FEBS Lett. 1999 Feb 5;444(1):136-9. doi: 10.1016/s0014-5793(99)00025-3.
An anti-ubiquitin cross-reactive protein which migrates more slowly (6.5 kDa) by SDS-PAGE than ubiquitin was identified in African swine fever virus particles. This protein was extracted into the detergent phase in Triton X-114 phase separations, showing that it is hydrophobic, and was radiolabelled with both [3H]palmitic acid and [32P]orthophosphate. This indicates that the protein has a similar structure to the membrane associated phosphatidyl ubiquitin described in baculovirus particles. A similar molecule was found in vaccinia virus and herpes simplex virus particles, suggesting that it may be a component of uninfected cell membranes, which is incorporated into membrane layers in virions during morphogenesis.

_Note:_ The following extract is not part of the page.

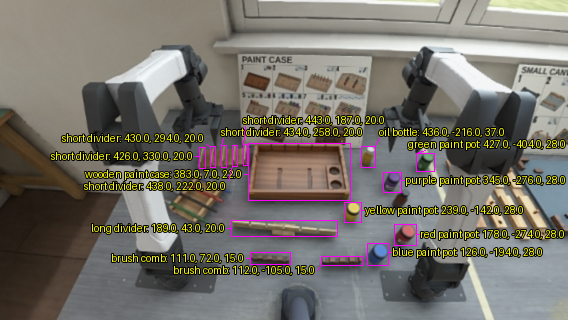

在非洲猪瘟病毒颗粒中鉴定出一种抗泛素交叉反应蛋白,在十二烷基硫酸钠-聚丙烯酰胺凝胶电泳(SDS-PAGE)中其迁移速度比泛素慢(6.5 kDa)。该蛋白在Triton X-114相分离中被提取到去污剂相中,表明它具有疏水性,并且用[3H]棕榈酸和[32P]正磷酸盐进行了放射性标记。这表明该蛋白与杆状病毒颗粒中描述的膜相关磷脂酰泛素具有相似的结构。在痘苗病毒和单纯疱疹病毒颗粒中也发现了类似的分子,这表明它可能是未感染细胞膜的一个成分,在形态发生过程中被整合到病毒粒子的膜层中。